Malgré les apparences, Veronique pouvait comprendre le langage commun, et même en certaines occasions, il lui était arrivé de parler pour se faire comprendre quand ses tentatives de converser par les gestes et les sons ne suffisaient pas. Les raisons pour lesquelles elle ne privilégiait pas le verbe à l’acte étaient très simples; l’usage du langage nécessitait une concentration qu’elle ne possédait tout simplement pas. Les vraies terranides, c’est-à-dire les terranides dont le sang n’était pas dilué par celui des hommes, étaient beaucoup plus proches du royaume animal que du royaume humain, et comme les animaux, les mots n’existaient pas vraiment entre eux. Pour Veronique, apprendre à parler correctement prendrait des années, peut-être même une décennie entière, et ceux qui avaient été ses maîtres n’avaient simplement jamais vraiment pris le temps de l’éduquer en ce sens. Puisqu’elle était d’une branche dite « canine » du grand arbre des terranides, le chien en elle était un petit animal très turbulent, excité et facilement distrait, ce que les humains caractériseraient de trouble déficitaire de l’attention sévère, doublé d’hyperactivité.
Donc, oui, Vero comprit ce que lui disait la princesse. Et aussi, elle comprenait que Cirilla n’aimait pas beaucoup l’idée de l’avoir dans les environs. Instinctivement, la terranide se lova contre la princesse, où elle se sentait le plus en sécurité, frottant sa doucement sa tête contre celle d’Alice. C’est alors qu’Alice posa un petit baiser sur sa bouche. Interprétant correctement ce geste comme une marque d’affection, la petite chienne remua rapidement la queue et répondit en imitant Alice, collant sur ses lèvres quelques baisers répétés.
-Eh bien moi, j’en décide autrement, na ! Je suis sûre que Véronique sera ravie d’être avec moi ! N’est-ce pas, ma choupette ?
-Un-hun! Fit la chienne en hochant rapidement de la tête.

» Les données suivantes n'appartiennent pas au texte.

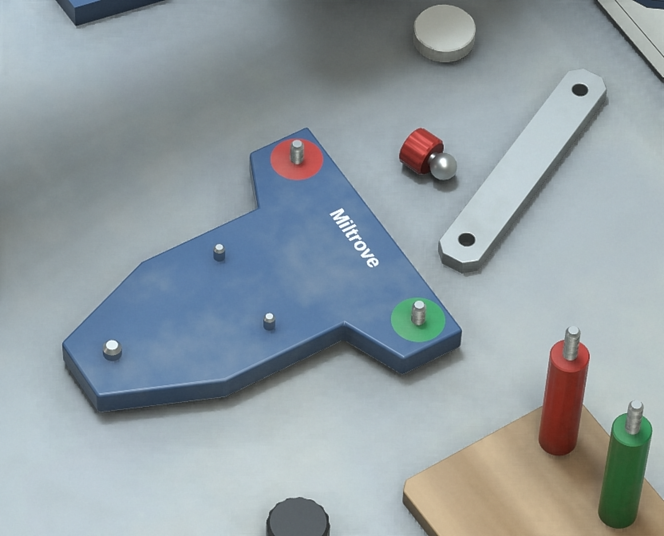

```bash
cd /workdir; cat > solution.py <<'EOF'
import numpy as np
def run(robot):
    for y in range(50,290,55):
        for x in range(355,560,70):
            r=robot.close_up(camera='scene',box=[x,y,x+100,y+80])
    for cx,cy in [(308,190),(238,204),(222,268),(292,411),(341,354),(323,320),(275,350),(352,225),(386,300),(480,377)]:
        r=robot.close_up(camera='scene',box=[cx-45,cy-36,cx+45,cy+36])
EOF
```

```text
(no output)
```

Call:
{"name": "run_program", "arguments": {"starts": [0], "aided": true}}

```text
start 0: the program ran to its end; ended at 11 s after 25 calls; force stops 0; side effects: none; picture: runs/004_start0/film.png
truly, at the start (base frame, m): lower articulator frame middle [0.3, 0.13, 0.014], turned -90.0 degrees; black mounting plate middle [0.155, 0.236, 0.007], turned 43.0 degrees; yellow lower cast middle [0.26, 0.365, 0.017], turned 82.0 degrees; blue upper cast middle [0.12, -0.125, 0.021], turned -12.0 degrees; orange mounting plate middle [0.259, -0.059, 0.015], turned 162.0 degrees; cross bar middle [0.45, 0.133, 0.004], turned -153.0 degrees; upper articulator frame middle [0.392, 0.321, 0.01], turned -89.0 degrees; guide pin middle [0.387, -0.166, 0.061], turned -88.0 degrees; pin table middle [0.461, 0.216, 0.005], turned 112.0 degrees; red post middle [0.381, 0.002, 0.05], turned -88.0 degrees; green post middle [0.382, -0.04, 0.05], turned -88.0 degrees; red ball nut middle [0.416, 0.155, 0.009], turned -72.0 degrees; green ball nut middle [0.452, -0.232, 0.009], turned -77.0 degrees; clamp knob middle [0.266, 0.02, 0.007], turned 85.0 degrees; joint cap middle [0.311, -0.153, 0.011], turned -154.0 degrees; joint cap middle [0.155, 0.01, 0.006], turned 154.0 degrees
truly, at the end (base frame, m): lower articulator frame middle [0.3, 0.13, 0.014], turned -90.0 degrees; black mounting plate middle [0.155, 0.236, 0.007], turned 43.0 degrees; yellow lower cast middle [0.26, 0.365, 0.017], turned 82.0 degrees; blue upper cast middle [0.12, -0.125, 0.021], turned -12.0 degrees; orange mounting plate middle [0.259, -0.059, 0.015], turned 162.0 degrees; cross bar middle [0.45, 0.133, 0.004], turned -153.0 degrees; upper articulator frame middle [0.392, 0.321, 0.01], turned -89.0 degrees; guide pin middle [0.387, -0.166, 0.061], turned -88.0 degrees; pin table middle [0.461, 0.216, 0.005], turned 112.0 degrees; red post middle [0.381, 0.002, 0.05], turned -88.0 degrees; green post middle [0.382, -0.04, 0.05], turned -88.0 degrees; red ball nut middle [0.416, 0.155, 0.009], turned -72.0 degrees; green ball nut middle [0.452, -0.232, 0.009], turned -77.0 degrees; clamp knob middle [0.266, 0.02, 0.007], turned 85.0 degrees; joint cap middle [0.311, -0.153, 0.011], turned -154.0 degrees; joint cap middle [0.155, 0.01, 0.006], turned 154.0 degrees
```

Quelque chose lui disait qu’elle aurait de quoi manger si elle suivait docilement la dame. Et puis, Vero ne sentait aucune malice dans ses mots, même si dans les faits même une personne malicieuse pourrait facilement la piéger en jouant un peu la comédie, mais… Bon, ca ne semblait pas être le cas pour Alice.
Sylvandell
-Oooooouh! Fit Vero en se penchant par-dessus la palissade du grand pont de Sylvandell.
La chienne n’avait jamais visité la capitale Sylvandine par le passé, malgré ses errances. Elle se perdait souvent, mais ne s’était jamais retrouvée en ces lieux, donc, elle était fascinée par le grand ravin qui était une fortification naturelle pour la capitale. Toute trépignante d’excitation, la Terranide regardait à droite et à gauche avec beaucoup d’enthousiasme, mais ne quittait pas le côté de la princesse, qui tenait doucement mais fermement sa main griffue. Sur le chemin du retour, la princesse et sa protectrice avaient appris que Veronique était très difficile à surveiller et était facilement distraite par n’importe quoi, et donc il était plus sécuritaire de la garder constamment à portée de main. Comme elle ne luttait pas contre la prise d’Alice, cette dernière n’avait aucun mal à la garder sous sa surveillance.
Cependant, la longue marche semblait avoir épuisé la chienne, qui semblait beaucoup moins portée à pourchasser quoi que ce soit. En fait, elle avait surtout envie de se trouver un petit coin tranquille à l’ombre pour faire une sieste, ou même de manger. Manger, ce serait bien. Les pommes que Cirilla avait emportées avec elle n’avaient tristement pas fait long feu après que la chienne les ait réquisitionnées, surtout qu’elle s’était même montrée très désagréable si la protectrice de la princesse tentait de récupérer son sac. Il lui fallut malheureusement attendre que Veronique se lasse de son butin pour qu’elle le laisse simplement tomber avec le plus grand désintérêt.
Très vite, Veronique cacha son visage contre Alice en apercevant les statues de dragons. Même si elle ne percevait pas de mouvement, elle était horrifiée par l’aspect menaçant des statues. Ce que les humains voyaient comme un calme serein de la puissante créature, n’importe quel terranide voyait dans la stature des statues une bête analysant une proie avant de fondre dessus et la gober. Mais comme tous les artistes ne sont pas des experts en dragon, et que l'art nécessite de changer un peu les règles dans la poursuite de la beauté, pour eux, ce n'était que des dragons en position qui mettait en valeur leur puissance et leur majesté. Rien de rassurant pour une terranide, alors.
-Uuunh… fit-elle, visiblement terrifiée.